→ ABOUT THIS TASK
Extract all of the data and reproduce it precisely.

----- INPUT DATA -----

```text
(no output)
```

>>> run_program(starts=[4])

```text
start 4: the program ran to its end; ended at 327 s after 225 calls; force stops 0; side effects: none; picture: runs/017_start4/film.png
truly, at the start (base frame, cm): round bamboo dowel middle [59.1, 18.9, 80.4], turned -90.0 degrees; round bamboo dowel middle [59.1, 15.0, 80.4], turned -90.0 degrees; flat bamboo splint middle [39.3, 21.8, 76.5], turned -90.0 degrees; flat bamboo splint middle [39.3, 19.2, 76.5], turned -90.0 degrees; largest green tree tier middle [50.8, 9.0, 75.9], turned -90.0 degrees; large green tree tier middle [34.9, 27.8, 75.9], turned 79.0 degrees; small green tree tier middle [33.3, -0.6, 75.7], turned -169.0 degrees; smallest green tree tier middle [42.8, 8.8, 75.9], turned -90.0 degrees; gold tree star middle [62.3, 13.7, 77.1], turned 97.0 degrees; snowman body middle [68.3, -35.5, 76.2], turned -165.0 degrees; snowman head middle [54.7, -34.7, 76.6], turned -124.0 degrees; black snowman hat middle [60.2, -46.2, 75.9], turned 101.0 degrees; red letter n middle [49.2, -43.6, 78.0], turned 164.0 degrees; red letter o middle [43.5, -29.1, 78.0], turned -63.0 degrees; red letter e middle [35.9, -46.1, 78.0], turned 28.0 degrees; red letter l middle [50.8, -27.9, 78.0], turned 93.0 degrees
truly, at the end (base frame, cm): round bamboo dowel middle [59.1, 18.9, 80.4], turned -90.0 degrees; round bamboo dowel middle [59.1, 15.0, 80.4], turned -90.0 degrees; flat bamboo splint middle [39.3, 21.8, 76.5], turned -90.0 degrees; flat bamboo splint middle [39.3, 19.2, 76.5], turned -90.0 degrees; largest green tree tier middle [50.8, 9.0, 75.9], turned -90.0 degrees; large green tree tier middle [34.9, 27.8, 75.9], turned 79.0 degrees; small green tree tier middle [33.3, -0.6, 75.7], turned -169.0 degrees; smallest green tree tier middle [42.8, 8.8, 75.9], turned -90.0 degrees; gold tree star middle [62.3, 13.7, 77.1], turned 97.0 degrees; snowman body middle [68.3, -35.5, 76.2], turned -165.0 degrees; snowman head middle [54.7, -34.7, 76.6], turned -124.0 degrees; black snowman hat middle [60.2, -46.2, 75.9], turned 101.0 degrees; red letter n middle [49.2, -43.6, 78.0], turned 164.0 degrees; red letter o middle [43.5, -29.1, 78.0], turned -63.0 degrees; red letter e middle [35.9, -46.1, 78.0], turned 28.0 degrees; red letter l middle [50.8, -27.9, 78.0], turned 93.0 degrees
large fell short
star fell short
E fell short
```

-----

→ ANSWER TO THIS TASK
```text
(no output)
```

>>> run_program(starts=[4])

```text
start 4: the program ran to its end; ended at 327 s after 225 calls; force stops 0; side effects: none; picture: runs/017_start4/film.png
truly, at the start (base frame, cm): round bamboo dowel middle [59.1, 18.9, 80.4], turned -90.0 degrees; round bamboo dowel middle [59.1, 15.0, 80.4], turned -90.0 degrees; flat bamboo splint middle [39.3, 21.8, 76.5], turned -90.0 degrees; flat bamboo splint middle [39.3, 19.2, 76.5], turned -90.0 degrees; largest green tree tier middle [50.8, 9.0, 75.9], turned -90.0 degrees; large green tree tier middle [34.9, 27.8, 75.9], turned 79.0 degrees; small green tree tier middle [33.3, -0.6, 75.7], turned -169.0 degrees; smallest green tree tier middle [42.8, 8.8, 75.9], turned -90.0 degrees; gold tree star middle [62.3, 13.7, 77.1], turned 97.0 degrees; snowman body middle [68.3, -35.5, 76.2], turned -165.0 degrees; snowman head middle [54.7, -34.7, 76.6], turned -124.0 degrees; black snowman hat middle [60.2, -46.2, 75.9], turned 101.0 degrees; red letter n middle [49.2, -43.6, 78.0], turned 164.0 degrees; red letter o middle [43.5, -29.1, 78.0], turned -63.0 degrees; red letter e middle [35.9, -46.1, 78.0], turned 28.0 degrees; red letter l middle [50.8, -27.9, 78.0], turned 93.0 degrees
truly, at the end (base frame, cm): round bamboo dowel middle [59.1, 18.9, 80.4], turned -90.0 degrees; round bamboo dowel middle [59.1, 15.0, 80.4], turned -90.0 degrees; flat bamboo splint middle [39.3, 21.8, 76.5], turned -90.0 degrees; flat bamboo splint middle [39.3, 19.2, 76.5], turned -90.0 degrees; largest green tree tier middle [50.8, 9.0, 75.9], turned -90.0 degrees; large green tree tier middle [34.9, 27.8, 75.9], turned 79.0 degrees; small green tree tier middle [33.3, -0.6, 75.7], turned -169.0 degrees; smallest green tree tier middle [42.8, 8.8, 75.9], turned -90.0 degrees; gold tree star middle [62.3, 13.7, 77.1], turned 97.0 degrees; snowman body middle [68.3, -35.5, 76.2], turned -165.0 degrees; snowman head middle [54.7, -34.7, 76.6], turned -124.0 degrees; black snowman hat middle [60.2, -46.2, 75.9], turned 101.0 degrees; red letter n middle [49.2, -43.6, 78.0], turned 164.0 degrees; red letter o middle [43.5, -29.1, 78.0], turned -63.0 degrees; red letter e middle [35.9, -46.1, 78.0], turned 28.0 degrees; red letter l middle [50.8, -27.9, 78.0], turned 93.0 degrees
large fell short
star fell short
E fell short
```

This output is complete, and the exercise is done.